Once the mosquitoes die off I hit the bike trail again. One beautiful, misty, moisty morning last November I set out with my camera for some final autumn photos.
The frost lay heavy on the fields.
Except that it wasn’t frost.
What it was, was spider webs.
Everywhere.
Is the quality of the photos wonderful? No it is not. I was afraid if I stood still, the army of spiders responsible for all this would start in on me. Because you see the mass of web in the trees over the creek in the above photo, right?
What you can’t see here is the vast expanse of webs across the field, the bushes, the weeds…
They stopped at nothing.
And you know the creepiest thing? The next day when I went back, EVERYTHING WAS GONE! Only a few innocuous strands blew here and there.
So I ask you. What kind of spiders could coat acres and acres of landscape with sticky strings of—of—stickiness? How big were they?

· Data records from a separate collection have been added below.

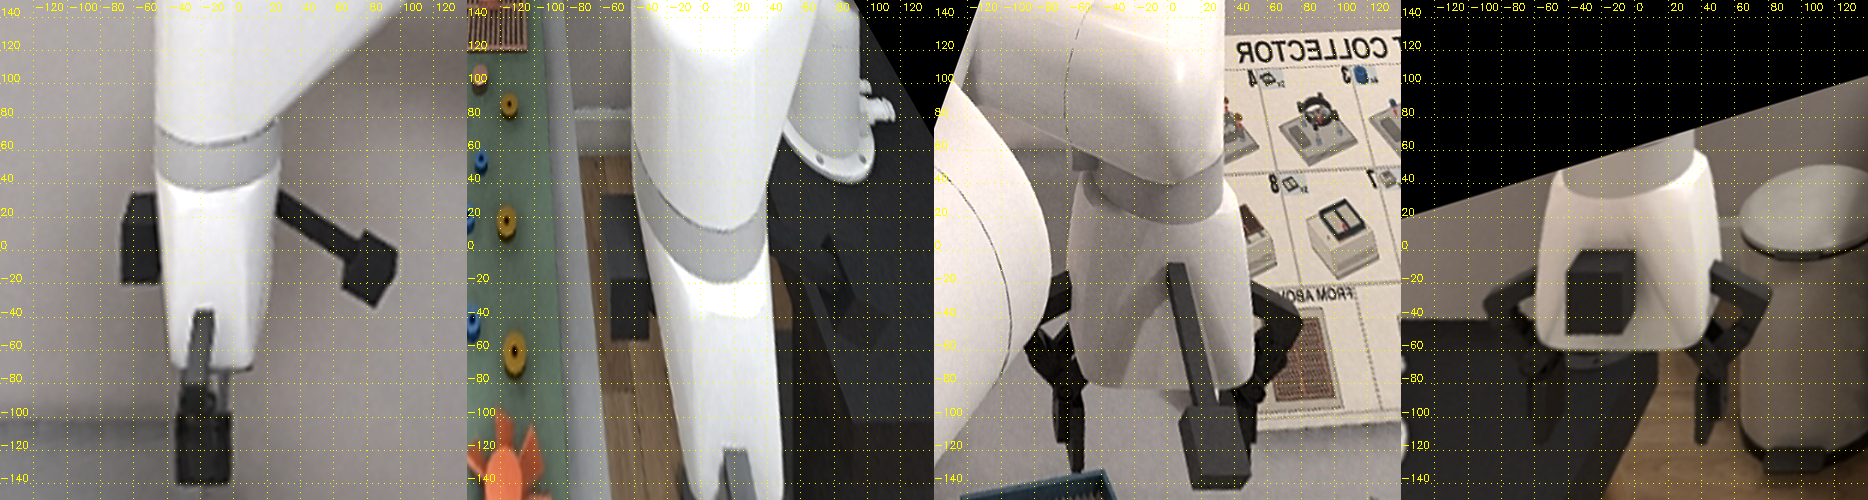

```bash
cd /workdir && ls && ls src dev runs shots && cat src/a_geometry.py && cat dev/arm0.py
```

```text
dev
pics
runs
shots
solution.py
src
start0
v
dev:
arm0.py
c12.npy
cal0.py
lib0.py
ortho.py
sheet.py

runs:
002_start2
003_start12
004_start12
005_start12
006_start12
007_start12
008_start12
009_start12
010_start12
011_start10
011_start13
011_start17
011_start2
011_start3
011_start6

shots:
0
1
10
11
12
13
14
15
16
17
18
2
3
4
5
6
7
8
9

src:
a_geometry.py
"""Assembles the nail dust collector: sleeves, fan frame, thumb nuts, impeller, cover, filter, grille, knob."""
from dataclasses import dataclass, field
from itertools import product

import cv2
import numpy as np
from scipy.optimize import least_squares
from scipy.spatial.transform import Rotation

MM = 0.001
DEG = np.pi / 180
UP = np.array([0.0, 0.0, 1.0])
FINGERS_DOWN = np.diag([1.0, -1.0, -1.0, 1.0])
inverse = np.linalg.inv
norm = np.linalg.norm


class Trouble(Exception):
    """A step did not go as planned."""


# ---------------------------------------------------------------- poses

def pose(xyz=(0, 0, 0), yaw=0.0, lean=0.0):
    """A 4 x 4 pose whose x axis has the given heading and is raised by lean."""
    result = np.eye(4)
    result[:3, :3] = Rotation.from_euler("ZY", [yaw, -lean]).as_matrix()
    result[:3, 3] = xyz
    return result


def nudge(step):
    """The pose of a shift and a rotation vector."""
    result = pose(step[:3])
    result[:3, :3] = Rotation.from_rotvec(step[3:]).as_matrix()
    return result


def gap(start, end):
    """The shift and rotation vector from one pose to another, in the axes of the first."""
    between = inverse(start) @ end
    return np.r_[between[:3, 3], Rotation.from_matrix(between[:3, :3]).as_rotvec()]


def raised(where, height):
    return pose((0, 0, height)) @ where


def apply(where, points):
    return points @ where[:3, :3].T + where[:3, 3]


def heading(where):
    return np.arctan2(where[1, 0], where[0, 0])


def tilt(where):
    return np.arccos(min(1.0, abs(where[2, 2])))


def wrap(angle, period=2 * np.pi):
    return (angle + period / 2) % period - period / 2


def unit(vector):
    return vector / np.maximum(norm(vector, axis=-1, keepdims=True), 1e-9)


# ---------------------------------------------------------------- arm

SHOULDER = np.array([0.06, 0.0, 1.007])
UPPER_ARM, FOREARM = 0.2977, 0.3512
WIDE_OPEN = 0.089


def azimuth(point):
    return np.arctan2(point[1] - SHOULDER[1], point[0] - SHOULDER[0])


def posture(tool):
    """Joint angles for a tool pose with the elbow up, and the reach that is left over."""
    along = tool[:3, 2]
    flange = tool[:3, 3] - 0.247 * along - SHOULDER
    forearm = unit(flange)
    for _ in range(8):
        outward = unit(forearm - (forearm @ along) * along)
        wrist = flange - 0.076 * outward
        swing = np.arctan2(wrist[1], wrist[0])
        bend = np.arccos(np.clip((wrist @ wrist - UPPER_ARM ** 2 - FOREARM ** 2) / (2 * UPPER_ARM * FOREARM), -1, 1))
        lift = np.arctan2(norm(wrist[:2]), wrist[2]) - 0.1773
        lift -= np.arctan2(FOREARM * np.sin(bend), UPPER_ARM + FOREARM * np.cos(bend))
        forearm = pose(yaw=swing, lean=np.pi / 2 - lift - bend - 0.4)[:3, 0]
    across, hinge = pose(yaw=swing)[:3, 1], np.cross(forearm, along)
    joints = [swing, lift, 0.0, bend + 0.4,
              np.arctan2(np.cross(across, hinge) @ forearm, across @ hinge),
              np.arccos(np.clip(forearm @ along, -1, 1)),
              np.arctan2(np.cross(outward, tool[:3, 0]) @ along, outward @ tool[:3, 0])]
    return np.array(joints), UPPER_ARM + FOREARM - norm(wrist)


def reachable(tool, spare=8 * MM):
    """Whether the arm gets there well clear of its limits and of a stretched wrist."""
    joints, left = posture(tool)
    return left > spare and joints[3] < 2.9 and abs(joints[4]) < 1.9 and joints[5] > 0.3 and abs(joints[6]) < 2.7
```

How many of them were there?
And something for you to ponder:
WHERE DID THEY GO?
Bilbo Baggins slew them??? And then the woodland elves cleaned up?
Ha! I thought of Bilbo and Mirkwood many times on that rushed walk!
I have noticed that before and would also like to know the answer!
I’d love to see if they come back again this year. Well, maybe “love” is too strong a word…
Wow! I would not have stood there long enough to take pictures!
Susan (Hi!)–I’m just betting our Prude photo’d on the fly, lololol! (at least I would, yikes)
Well, I wasn’t completely creeped out. But lets just say I didn’t linger.
If it had been bats flying around I would have started running and still been running a year later. Spiders and snakes are about the only things not on my “truly horrified of” list.
Clever and fun piece to read! Happy to say I’m not too bothered by WI spiders, but I am wondering why all the webs disappeared so quickly. Hmmm.
Something really large that lives on spider webs?